Water’s role in mantle movement thrown into doubt

Water may not control the flow of rocks in Earth’s interior as much as researchers had thought.

Earth_s_internal_structure-SPL

Convection in the Earth’s mantle (orange ring around the yellow outer core) may not depend on water’s presence for a lubricating effect, contrary to what geophysicists have assumed.

For decades, scientists have believed that the presence of water in deep-Earth rock makes it less viscous and allows it to flow. That movement underpins all sorts of geophysical phenomena, from the jostling of tectonic plates to giant convection patterns that transfer heat within Earth’s mantle. It also helps control the planet’s cycling of carbon and other life-critical elements from the deep interior toward the surface and back.

But high-pressure experiments on crystals of olivine, a common mineral in the mantle, hint that the textbook explanation may be at least partly wrong. Hongzhan Fei, a geochemist at the University of Bayreuth in Germany, and his colleagues describe the findings today in Nature.

Many laboratory experiments have demonstrated water’s weakening effect on minerals. But most of those studies looked at multiple crystals that were oversaturated with water, says Fei. When the crystals were squeezed, water between the grains could have allowed them to slide along their boundaries rather than causing deformation inside the crystals, as would be expected with true rock flow.

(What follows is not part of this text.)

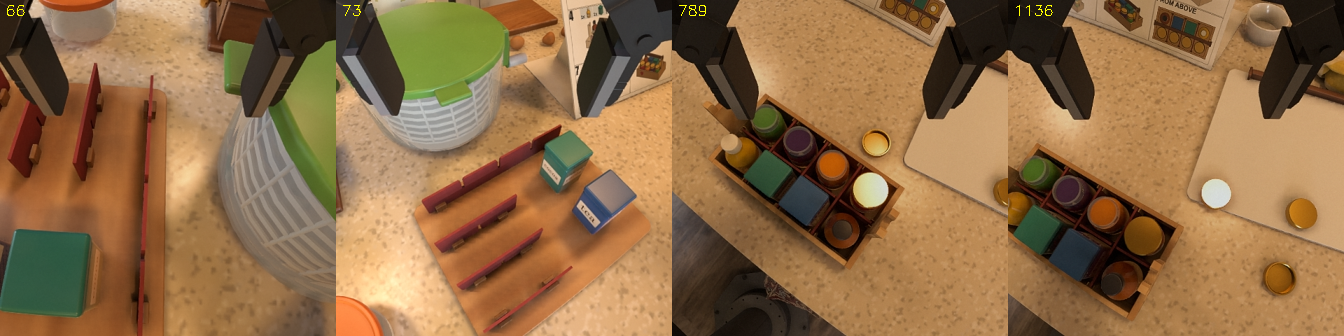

To avoid this, Fei’s team probed single crystals of olivine, at temperatures and pressures similar to those 100–200 kilometres deep in the planet’s mantle. The researchers did not look directly at how water weakens rocks, but at how it affects the diffusion of silicon atoms within crystals. When olivine is squeezed, silicon is the slowest atom to move around the mineral, and its diffusion rate may control how quickly a rock flows, says Fei.

Damp squib

The experiments showed that water had a much smaller effect than expected: pumping up the water content by a factor of 1,000 in the olivine crystal increased silicon diffusion by less than a factor of 10. “I was really surprised,” says Fei.

Several major geophysical ideas may need to be rewritten, the team argues. For instance, water may not the driving factor that softens the upper part of the mantle enough for tectonic plates to move around. And differences in water content may not explain how ‘hotspots’ jetting from deep in the mantle, such as that beneath Hawaii, remain immobile over time despite the movement of tectonic plates, say Fei and his colleagues.

Other deep-Earth experts are not yet convinced. Sumit Chakraborty, a petrologist at Ruhr University Bochum in Germany, supplied some of the materials used in Fei’s study, and has published papers that find that water has a big effect on the silicon diffusion rate in olivine2. He argues that the latest work has several major flaws.

For one thing, whether silicon-rich minerals contain water or not, it is not entirely clear if the diffusion rate of silicon in them actually determines how quickly rocks can creep. And unlike many types of olivine, the crystals used in the study contained no iron, even though minerals deform differently depending on iron content. The new work, Chakraborty says, makes too many far-fetched claims.

For his part, Fei is now looking at how silicon diffuses across mineral grain boundaries, to see if the behaviour is different from that in a single crystal.